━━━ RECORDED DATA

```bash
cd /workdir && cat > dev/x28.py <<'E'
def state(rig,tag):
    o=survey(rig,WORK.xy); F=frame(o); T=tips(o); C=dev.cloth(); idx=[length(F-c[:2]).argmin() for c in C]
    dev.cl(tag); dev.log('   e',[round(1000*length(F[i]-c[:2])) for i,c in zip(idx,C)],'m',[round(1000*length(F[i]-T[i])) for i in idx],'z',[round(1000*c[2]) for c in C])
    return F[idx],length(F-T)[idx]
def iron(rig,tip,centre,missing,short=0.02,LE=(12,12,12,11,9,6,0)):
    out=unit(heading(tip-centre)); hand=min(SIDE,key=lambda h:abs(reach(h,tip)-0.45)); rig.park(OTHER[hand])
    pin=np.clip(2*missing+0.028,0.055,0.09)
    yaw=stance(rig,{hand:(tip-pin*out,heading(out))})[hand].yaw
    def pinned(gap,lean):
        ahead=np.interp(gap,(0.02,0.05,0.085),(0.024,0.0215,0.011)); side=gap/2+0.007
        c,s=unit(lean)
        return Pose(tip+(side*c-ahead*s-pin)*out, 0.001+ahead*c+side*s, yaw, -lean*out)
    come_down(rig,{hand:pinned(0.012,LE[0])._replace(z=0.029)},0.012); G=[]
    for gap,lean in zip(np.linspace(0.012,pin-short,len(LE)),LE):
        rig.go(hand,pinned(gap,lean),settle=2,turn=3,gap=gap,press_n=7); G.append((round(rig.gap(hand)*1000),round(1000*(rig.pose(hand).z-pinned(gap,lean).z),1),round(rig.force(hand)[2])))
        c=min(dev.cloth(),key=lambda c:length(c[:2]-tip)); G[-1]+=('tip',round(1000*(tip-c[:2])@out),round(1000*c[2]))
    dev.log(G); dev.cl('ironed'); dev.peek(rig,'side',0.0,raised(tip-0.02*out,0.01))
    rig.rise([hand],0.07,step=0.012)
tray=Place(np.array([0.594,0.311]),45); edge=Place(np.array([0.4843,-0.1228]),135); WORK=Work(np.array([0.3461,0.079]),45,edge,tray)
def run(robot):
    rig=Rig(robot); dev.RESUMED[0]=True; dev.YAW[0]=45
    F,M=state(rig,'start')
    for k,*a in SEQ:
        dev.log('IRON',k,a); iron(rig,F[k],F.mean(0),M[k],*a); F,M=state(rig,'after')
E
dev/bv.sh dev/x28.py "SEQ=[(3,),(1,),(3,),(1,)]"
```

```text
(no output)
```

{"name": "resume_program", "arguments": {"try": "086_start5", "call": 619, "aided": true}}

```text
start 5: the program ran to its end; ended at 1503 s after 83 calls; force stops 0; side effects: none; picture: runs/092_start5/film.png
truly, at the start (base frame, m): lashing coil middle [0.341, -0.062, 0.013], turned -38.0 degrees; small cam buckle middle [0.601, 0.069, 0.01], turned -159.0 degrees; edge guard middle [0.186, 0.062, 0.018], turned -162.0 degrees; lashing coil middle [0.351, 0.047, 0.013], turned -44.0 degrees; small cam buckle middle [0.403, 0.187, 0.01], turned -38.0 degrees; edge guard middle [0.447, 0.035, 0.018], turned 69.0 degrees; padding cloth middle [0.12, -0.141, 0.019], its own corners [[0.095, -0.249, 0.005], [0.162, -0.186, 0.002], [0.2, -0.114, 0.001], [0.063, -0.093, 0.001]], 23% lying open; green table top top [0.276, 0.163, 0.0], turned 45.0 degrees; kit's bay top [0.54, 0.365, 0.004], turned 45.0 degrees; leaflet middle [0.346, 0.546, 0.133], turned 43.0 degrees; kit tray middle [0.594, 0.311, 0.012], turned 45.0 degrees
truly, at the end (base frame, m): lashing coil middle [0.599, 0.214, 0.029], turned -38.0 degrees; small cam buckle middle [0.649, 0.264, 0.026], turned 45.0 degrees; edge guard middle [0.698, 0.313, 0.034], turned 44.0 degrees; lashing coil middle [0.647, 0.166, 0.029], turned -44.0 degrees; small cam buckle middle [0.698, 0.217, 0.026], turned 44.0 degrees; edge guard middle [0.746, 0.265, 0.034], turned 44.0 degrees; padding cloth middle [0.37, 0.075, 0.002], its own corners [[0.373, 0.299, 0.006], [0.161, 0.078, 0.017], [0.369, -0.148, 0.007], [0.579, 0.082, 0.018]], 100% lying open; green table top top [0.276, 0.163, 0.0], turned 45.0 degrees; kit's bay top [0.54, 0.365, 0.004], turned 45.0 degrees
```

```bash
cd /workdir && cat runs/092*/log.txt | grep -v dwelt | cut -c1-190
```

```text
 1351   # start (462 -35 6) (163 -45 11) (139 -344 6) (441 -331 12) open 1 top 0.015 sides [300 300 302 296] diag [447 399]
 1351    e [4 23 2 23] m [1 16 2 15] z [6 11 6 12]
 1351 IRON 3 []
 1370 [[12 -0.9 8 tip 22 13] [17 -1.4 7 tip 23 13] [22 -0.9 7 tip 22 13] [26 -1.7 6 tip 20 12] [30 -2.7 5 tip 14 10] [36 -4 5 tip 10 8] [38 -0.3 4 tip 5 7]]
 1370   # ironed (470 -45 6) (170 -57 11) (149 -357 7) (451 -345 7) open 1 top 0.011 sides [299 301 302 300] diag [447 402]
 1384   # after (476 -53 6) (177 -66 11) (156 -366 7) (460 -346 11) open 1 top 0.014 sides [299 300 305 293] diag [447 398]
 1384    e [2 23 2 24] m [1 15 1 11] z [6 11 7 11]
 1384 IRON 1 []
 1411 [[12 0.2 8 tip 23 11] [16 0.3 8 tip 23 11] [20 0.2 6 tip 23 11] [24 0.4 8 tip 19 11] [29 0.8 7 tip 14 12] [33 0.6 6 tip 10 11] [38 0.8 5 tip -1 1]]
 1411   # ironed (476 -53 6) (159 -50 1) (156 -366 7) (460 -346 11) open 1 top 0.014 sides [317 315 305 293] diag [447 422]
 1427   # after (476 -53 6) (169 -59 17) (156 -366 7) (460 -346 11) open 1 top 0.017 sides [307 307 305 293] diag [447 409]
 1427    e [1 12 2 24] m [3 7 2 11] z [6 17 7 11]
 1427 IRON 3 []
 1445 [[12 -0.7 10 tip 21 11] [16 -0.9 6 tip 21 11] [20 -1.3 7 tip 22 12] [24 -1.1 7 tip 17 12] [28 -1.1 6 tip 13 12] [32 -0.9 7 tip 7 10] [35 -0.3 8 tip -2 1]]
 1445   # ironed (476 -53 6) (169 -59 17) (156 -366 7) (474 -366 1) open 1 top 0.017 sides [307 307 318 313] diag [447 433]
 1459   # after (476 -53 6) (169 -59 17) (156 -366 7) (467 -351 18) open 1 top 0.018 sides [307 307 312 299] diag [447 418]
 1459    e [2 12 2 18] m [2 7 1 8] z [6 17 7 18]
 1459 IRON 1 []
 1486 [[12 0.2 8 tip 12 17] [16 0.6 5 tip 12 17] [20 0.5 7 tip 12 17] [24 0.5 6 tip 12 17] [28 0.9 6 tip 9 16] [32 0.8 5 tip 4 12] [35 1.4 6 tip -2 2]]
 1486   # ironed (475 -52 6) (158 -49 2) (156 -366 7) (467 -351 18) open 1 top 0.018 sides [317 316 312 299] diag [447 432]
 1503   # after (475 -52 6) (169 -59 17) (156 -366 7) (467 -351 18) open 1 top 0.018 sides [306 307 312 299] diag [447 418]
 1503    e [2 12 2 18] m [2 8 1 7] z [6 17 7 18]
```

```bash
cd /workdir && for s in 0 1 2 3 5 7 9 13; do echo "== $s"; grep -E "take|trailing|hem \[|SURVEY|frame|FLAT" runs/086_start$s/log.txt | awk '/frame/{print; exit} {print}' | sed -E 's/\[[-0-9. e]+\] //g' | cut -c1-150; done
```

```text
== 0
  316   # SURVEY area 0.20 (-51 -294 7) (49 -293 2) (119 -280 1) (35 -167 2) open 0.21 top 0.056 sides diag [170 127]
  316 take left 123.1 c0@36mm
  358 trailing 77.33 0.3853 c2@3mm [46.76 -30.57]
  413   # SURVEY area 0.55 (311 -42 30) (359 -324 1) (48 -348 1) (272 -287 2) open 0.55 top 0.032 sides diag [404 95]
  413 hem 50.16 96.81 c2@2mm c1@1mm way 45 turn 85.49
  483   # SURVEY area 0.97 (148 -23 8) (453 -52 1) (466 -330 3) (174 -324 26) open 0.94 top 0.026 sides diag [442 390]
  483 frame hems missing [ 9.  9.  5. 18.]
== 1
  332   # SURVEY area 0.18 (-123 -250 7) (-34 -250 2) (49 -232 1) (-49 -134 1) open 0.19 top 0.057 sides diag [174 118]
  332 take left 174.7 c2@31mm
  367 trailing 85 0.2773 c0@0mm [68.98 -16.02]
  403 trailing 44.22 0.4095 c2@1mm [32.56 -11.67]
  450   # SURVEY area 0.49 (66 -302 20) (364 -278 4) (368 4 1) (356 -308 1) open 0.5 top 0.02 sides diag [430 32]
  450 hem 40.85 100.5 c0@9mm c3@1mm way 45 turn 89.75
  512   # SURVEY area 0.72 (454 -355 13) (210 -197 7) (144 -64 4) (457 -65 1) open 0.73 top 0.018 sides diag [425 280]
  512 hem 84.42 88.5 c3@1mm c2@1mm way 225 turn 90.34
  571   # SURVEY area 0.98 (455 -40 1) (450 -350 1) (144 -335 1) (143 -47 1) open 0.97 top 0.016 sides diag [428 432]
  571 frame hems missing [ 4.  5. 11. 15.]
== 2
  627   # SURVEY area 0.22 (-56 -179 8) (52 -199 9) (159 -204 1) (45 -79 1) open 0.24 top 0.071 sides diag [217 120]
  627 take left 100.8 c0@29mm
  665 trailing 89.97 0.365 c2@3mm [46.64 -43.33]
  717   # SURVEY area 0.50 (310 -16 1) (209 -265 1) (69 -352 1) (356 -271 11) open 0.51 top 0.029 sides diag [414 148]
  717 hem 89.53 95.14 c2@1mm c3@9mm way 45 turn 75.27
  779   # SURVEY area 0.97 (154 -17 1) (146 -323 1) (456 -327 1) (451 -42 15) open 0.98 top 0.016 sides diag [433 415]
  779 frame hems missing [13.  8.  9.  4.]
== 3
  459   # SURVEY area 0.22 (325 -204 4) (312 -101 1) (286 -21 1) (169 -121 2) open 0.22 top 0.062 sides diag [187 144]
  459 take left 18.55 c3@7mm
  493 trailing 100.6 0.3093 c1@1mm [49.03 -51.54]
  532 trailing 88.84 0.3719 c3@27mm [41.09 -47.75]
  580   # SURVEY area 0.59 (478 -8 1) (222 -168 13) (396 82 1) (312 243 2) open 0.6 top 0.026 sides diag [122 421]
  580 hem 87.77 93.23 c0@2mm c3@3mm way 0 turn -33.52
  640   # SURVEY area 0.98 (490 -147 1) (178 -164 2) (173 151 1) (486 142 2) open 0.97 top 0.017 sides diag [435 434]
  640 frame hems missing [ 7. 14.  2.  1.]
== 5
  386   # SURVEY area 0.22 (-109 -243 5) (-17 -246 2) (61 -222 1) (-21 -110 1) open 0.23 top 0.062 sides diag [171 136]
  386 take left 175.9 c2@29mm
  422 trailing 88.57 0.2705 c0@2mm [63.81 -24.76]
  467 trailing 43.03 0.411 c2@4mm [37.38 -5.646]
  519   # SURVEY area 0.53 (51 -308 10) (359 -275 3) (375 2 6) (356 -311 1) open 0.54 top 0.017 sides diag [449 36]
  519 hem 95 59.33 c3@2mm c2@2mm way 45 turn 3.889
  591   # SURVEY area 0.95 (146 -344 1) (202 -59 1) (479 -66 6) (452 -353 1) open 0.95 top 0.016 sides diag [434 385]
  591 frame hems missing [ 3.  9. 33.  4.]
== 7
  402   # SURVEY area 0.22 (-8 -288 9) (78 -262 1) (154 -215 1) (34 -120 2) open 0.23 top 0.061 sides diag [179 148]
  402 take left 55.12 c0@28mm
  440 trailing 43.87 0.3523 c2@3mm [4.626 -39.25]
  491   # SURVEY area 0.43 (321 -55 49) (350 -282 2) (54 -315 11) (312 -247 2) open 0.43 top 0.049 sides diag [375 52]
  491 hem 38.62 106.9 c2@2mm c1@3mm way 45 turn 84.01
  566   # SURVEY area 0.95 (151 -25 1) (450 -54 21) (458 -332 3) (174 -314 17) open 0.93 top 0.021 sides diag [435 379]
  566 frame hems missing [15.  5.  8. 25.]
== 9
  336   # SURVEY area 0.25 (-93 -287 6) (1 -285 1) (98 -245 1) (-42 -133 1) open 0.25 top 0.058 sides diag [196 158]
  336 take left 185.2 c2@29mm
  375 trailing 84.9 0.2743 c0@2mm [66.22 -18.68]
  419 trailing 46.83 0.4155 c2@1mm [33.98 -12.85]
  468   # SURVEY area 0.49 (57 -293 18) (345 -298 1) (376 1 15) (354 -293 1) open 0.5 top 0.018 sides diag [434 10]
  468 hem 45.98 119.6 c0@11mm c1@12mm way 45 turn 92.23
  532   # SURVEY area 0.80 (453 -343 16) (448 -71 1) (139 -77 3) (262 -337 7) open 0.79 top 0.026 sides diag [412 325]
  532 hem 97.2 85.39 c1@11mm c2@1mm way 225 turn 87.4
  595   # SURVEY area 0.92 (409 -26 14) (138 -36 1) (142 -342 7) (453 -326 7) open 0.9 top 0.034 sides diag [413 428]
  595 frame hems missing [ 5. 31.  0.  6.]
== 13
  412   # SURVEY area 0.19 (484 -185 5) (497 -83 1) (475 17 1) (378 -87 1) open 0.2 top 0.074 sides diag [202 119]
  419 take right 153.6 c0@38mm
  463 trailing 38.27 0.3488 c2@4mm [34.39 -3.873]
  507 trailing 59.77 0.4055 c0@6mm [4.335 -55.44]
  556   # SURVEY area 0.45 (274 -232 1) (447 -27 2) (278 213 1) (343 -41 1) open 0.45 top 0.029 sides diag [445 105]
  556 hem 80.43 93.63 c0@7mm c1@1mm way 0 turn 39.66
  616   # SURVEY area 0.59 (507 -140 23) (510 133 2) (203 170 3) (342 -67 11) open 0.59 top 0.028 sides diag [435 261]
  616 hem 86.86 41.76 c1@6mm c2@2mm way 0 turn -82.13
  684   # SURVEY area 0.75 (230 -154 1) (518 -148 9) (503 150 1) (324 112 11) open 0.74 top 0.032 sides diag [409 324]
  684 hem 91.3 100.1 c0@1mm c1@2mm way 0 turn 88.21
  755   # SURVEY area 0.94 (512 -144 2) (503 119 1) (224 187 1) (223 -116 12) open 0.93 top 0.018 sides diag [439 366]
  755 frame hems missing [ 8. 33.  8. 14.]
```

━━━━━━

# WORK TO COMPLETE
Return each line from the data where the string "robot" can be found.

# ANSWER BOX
def run(robot):
    rig=Rig(robot); dev.RESUMED[0]=True; dev.YAW[0]=45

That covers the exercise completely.